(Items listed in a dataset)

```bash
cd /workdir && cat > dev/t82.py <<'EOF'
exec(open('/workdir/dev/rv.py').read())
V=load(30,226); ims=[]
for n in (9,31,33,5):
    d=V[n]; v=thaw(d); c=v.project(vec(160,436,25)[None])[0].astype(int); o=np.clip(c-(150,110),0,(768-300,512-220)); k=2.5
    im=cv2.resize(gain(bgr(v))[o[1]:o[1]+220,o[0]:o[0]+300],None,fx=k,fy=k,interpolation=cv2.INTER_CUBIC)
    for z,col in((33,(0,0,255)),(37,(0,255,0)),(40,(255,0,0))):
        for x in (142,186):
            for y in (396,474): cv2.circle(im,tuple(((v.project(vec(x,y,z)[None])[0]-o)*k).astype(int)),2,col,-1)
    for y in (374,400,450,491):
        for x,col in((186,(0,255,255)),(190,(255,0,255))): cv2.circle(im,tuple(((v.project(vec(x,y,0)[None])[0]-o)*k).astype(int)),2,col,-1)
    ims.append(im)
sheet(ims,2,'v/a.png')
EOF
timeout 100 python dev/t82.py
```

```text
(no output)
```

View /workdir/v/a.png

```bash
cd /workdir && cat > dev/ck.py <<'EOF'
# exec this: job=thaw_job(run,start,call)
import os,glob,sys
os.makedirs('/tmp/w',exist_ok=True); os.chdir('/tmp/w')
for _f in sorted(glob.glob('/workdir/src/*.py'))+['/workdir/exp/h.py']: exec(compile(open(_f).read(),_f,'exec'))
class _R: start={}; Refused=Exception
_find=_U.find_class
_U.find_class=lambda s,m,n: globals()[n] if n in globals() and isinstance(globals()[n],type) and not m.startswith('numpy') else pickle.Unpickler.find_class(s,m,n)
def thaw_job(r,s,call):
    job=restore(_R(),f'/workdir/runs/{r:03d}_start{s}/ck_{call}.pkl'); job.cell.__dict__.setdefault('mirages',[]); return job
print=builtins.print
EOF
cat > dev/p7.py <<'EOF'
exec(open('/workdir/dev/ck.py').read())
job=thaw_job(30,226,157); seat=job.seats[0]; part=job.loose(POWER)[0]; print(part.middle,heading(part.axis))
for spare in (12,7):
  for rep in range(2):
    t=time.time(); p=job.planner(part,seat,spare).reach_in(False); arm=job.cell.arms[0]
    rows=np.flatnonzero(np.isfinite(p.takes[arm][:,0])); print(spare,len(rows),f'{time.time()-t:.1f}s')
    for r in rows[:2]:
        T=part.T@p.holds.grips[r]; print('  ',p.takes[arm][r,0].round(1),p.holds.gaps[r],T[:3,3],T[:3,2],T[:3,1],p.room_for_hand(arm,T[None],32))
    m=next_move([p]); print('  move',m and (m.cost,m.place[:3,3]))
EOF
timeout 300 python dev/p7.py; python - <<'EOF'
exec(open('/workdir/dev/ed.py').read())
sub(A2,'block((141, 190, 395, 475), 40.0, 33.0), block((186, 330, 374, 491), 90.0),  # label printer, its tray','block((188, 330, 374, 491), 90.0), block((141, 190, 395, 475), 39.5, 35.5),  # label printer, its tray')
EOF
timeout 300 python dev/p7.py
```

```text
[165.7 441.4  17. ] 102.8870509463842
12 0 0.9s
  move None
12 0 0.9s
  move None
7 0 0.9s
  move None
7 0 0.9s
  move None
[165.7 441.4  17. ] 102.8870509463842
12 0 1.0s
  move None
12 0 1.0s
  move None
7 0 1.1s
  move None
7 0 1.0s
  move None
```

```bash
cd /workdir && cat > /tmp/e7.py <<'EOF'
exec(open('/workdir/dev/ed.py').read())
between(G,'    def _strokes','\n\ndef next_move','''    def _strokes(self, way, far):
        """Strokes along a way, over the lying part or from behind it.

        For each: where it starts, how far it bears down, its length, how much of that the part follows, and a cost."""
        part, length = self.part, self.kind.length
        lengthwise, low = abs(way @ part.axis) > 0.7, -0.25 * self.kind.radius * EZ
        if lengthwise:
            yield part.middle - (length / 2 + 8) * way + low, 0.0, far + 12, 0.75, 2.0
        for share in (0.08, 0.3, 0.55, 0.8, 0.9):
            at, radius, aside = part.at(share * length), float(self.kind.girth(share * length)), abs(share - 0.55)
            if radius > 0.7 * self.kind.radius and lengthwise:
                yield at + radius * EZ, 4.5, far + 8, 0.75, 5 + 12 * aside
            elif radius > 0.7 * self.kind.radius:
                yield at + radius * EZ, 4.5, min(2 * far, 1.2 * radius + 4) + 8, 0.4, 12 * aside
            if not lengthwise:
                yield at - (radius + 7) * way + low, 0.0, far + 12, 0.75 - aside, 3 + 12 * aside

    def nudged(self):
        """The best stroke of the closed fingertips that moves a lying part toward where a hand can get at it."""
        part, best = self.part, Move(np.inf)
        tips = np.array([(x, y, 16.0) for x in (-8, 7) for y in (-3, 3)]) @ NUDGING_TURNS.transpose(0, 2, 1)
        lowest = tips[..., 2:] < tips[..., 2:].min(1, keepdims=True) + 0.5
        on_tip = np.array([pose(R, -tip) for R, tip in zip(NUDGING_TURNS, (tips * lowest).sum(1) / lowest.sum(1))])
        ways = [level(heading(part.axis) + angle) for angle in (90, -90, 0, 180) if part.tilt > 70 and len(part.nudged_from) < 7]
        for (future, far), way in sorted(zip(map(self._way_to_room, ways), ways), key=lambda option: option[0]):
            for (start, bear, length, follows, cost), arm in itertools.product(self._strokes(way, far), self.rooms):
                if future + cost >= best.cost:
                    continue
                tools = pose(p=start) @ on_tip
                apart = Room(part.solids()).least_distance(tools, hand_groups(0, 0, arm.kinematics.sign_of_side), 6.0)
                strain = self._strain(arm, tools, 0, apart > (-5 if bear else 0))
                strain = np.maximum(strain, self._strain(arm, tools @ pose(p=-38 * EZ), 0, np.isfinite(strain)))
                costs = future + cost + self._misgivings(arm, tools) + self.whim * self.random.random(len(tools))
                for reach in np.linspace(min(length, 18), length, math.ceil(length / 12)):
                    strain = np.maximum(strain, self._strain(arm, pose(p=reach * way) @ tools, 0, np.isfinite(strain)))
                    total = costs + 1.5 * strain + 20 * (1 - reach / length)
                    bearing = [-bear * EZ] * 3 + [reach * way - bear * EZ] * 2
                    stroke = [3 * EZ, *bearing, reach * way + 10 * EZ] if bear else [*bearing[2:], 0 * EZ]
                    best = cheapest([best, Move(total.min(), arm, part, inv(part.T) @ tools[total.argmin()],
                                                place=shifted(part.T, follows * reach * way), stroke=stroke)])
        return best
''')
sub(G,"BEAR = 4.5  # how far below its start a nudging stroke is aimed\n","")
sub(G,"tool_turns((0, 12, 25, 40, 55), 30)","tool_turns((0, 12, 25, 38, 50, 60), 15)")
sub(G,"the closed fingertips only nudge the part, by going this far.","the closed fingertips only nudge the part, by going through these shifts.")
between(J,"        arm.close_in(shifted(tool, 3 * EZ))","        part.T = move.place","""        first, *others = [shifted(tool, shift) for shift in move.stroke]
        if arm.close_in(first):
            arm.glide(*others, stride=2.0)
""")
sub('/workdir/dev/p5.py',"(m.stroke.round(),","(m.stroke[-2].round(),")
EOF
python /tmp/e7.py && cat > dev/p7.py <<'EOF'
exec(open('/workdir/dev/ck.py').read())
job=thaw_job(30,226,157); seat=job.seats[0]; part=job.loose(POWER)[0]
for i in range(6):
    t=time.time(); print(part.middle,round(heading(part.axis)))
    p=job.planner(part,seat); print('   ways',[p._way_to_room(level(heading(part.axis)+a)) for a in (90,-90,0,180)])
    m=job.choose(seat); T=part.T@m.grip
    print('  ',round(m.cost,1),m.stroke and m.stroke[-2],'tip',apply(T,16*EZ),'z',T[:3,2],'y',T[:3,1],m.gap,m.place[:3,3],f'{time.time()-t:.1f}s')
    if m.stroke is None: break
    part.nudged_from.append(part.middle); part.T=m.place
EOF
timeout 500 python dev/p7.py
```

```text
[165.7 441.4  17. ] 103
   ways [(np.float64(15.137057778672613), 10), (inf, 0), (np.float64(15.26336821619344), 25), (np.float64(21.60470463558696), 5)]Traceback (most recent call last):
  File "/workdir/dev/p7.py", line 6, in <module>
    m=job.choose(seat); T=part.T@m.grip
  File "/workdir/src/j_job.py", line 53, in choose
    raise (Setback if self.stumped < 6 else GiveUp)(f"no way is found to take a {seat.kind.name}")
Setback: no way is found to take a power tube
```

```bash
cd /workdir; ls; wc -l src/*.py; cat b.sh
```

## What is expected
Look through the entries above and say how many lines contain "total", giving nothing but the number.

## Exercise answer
2